Per chi si diverte 365 giorni all’anno, i compleanni rientrano nella norma: “C’è un anno di differenza tra noi due (Paolo è nato il 3 agosto del 1951, ndr), ma non abbiamo mai fatto nulla di particolare – ammette Bertolucci – del resto avevamo impegni da mantenere in giro per il mondo e comunque ci siamo divertiti molto”. Lo si deduce anche guardando “La squadra”, la docu-serie realizzata da Domenico Procacci, distribuita al cinema e su piattaforme televisive, che lo scorso anno ha riscosso un successo clamoroso e ha fatto scoppiare la “Davis mania” anche tra chi in quegli anni non era ancora nato, tanto che in molti li vorrebbero di nuovo insieme per spiegare agli ex campioni alle prese con la crisi dell’addio all’attività come farlo al meglio: “Tutti devono capire che è bene ascoltare se stessi – spiega Bertolucci -. Con Adriano lo abbiamo fatto”.

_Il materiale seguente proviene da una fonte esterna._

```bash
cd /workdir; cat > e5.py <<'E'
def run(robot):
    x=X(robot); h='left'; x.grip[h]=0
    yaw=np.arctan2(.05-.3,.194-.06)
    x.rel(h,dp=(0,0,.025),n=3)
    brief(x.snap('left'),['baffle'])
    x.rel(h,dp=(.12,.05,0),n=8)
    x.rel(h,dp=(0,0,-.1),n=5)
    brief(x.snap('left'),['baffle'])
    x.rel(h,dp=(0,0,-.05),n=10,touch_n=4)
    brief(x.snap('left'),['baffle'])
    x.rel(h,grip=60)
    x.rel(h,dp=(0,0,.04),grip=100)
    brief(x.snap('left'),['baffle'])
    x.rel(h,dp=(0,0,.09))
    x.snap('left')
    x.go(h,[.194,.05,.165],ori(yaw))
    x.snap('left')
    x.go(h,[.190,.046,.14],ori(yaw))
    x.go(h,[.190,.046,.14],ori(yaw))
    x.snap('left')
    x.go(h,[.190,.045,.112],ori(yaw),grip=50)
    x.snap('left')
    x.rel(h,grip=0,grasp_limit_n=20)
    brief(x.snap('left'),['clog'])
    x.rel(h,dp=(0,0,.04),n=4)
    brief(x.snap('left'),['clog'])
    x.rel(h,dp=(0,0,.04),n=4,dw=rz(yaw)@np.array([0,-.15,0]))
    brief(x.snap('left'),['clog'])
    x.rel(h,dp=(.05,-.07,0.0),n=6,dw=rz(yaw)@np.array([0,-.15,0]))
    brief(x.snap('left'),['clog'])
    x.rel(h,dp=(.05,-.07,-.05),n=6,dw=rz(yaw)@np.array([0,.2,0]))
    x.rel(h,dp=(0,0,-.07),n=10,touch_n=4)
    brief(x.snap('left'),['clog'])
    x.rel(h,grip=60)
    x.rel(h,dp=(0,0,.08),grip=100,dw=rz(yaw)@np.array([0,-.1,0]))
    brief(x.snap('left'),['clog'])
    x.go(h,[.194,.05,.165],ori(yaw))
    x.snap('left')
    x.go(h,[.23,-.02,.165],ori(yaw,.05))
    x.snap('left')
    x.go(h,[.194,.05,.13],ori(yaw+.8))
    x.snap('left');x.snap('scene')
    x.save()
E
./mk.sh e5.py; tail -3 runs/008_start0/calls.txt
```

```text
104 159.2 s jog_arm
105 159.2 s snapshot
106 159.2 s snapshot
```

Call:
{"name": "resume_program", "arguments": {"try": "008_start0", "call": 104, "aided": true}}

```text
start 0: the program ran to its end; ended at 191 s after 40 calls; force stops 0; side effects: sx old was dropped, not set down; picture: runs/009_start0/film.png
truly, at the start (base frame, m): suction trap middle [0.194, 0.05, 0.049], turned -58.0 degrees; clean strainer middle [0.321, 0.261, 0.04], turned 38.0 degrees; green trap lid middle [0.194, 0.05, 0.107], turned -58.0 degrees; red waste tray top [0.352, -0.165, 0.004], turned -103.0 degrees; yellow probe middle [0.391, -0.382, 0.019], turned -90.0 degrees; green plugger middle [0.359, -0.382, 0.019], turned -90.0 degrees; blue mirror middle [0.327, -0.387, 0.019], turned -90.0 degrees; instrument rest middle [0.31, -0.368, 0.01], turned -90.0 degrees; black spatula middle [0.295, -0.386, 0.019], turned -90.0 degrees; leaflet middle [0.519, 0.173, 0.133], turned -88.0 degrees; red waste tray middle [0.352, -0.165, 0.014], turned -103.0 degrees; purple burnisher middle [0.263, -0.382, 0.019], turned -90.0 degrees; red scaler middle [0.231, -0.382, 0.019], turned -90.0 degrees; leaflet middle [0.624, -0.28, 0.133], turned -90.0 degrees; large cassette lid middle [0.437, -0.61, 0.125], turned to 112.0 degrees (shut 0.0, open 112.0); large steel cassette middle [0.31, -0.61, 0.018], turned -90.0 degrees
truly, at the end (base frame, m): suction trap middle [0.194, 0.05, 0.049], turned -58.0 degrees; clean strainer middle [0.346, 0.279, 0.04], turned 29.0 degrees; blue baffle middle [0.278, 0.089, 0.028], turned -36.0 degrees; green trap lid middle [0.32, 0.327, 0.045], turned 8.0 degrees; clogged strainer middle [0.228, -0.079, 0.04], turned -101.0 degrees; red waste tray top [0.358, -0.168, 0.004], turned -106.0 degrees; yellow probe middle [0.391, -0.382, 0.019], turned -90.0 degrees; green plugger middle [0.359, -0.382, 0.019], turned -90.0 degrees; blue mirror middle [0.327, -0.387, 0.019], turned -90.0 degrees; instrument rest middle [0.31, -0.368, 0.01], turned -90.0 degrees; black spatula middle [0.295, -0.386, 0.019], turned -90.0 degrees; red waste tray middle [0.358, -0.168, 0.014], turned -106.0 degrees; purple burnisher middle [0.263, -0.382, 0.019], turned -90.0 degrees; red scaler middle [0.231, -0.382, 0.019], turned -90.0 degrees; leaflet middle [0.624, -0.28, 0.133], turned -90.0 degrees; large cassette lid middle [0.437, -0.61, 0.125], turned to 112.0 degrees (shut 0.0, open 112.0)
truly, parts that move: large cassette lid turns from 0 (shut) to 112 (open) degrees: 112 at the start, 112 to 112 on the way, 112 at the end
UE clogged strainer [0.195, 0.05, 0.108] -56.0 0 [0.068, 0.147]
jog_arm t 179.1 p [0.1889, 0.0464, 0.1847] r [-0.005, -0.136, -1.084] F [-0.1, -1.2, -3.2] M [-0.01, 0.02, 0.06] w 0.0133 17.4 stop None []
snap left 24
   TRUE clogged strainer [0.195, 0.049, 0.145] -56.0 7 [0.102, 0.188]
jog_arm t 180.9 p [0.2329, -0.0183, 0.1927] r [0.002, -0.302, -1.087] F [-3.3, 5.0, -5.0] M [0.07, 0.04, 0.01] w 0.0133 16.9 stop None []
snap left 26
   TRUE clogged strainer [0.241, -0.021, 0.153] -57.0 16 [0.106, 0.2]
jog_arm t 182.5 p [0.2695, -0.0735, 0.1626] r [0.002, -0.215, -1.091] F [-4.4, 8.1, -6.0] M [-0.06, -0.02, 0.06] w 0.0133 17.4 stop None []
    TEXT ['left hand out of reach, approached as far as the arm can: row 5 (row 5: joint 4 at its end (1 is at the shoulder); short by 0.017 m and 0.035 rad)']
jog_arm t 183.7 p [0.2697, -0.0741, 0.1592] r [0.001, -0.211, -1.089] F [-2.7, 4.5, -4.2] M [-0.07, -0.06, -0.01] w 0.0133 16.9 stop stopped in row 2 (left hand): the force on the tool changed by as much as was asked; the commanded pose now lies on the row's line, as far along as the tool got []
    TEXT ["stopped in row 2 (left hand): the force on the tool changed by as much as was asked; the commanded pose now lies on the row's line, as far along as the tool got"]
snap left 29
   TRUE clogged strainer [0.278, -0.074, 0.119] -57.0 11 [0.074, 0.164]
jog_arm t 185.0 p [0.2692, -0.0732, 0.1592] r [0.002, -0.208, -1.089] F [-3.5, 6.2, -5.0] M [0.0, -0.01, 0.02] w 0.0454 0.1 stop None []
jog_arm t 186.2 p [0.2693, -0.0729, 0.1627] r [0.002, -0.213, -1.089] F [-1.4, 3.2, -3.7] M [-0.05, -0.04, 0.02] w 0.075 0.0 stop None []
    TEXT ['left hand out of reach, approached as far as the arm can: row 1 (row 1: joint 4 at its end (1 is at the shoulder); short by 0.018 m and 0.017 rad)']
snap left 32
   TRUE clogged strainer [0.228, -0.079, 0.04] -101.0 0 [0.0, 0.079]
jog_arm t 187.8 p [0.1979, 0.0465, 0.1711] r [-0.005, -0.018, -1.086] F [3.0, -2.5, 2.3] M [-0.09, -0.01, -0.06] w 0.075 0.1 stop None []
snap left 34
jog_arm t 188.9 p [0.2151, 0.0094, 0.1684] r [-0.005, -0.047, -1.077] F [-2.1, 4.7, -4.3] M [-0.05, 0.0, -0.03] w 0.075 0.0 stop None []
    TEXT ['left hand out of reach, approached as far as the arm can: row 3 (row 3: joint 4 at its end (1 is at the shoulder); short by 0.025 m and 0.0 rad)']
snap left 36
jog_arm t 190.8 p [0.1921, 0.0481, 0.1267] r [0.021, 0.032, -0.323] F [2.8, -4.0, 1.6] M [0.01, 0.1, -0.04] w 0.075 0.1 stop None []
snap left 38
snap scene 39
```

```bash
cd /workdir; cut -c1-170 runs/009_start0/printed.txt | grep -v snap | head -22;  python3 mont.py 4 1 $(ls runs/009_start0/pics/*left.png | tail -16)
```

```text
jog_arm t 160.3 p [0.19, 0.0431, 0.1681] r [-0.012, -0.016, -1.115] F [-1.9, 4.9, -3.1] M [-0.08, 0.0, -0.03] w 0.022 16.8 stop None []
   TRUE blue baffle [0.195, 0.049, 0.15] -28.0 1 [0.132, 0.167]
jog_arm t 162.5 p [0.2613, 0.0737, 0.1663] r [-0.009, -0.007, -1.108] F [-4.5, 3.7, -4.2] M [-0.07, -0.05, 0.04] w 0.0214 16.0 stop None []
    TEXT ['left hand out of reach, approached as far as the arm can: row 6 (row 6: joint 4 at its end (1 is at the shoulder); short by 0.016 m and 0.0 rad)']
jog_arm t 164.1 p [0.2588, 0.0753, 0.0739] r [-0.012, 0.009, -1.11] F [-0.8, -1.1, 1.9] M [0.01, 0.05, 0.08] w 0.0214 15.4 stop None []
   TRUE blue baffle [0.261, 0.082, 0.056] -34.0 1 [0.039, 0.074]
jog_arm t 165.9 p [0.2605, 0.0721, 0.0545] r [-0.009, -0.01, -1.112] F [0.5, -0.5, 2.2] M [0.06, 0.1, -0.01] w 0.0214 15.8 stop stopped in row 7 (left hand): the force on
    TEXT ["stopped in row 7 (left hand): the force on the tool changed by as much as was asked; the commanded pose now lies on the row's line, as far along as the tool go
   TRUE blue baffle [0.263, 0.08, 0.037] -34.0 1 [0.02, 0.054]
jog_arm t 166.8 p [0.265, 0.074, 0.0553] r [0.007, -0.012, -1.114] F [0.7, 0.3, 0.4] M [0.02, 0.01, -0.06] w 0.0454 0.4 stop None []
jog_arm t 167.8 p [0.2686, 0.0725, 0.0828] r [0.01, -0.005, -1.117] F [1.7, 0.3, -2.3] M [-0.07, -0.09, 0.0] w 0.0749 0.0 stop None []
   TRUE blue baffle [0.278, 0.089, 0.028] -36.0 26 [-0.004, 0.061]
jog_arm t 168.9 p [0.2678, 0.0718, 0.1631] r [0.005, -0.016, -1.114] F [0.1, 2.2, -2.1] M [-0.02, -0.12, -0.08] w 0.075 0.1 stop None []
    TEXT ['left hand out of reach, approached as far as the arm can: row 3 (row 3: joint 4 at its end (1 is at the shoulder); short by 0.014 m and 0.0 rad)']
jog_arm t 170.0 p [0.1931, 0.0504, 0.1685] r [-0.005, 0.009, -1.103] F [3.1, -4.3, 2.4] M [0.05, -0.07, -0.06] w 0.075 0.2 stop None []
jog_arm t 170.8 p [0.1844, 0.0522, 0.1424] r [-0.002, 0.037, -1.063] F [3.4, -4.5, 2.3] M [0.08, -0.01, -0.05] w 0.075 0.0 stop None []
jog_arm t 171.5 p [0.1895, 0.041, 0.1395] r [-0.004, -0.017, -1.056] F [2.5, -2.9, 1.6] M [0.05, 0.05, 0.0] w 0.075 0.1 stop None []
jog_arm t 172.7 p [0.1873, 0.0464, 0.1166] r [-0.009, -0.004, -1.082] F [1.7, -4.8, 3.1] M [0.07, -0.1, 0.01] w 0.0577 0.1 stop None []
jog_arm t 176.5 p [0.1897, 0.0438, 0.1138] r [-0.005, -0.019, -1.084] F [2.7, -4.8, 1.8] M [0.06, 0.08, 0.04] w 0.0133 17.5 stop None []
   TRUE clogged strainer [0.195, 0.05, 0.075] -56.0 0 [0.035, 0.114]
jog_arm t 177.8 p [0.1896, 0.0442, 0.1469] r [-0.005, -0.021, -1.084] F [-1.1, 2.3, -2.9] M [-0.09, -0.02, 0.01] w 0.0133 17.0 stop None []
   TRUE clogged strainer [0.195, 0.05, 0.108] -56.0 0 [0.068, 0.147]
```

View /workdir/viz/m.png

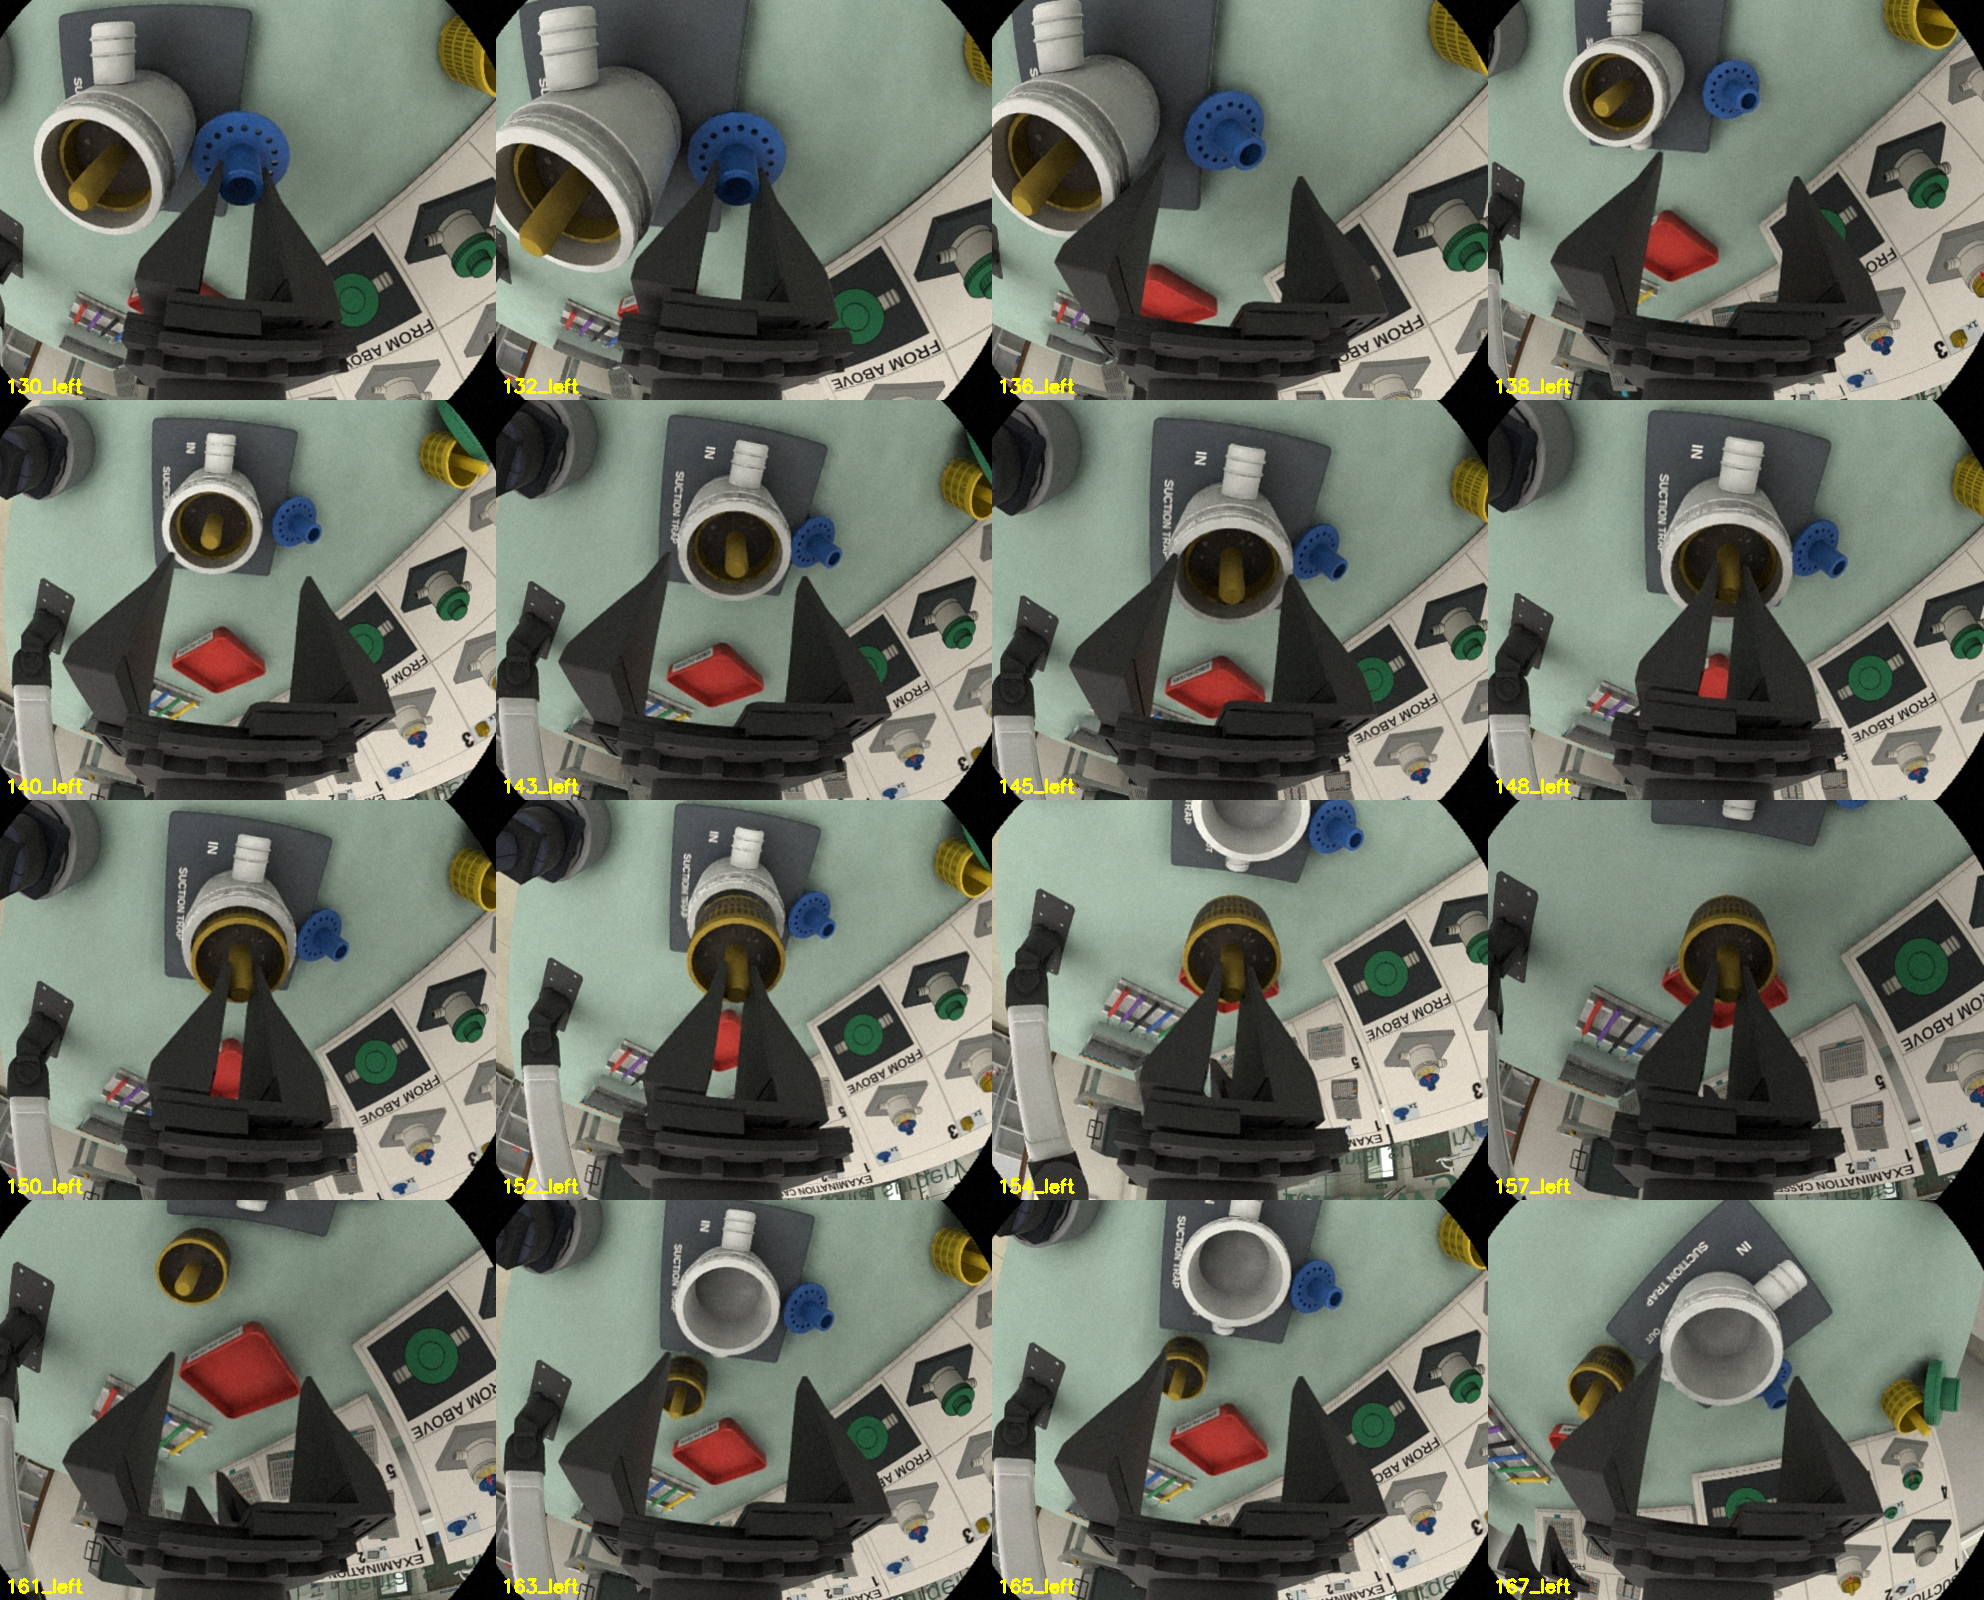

Per il compleanno del “fratello” Bertolucci non ha dubbi: “Gli cucinerei pasta e fagioli, il mio piatto forte. Utilizzerei ovviamente i maltagliati perché sono indicatissimi per questa ricetta. Mi ricordo che mi veniva concesso di mangiarne un piatto dopo le vittorie più importanti. Era il mio premio partita!”. Adesso non c’è che aspettare domani per la festa di Adriano e restare su Twitter per vedere come i due si prenderanno in giro ancora una volta: dritto di Bertolucci e risposta di Adriano, e viceversa. Uno spasso. E a chi gli fa notare che, vivendo diversamente, sarebbe potuto essere qualcosa di più del numero quattro al mondo Panatta risponde: “Sarei stato più felice? Non credo”. Gioco, partita, incontro.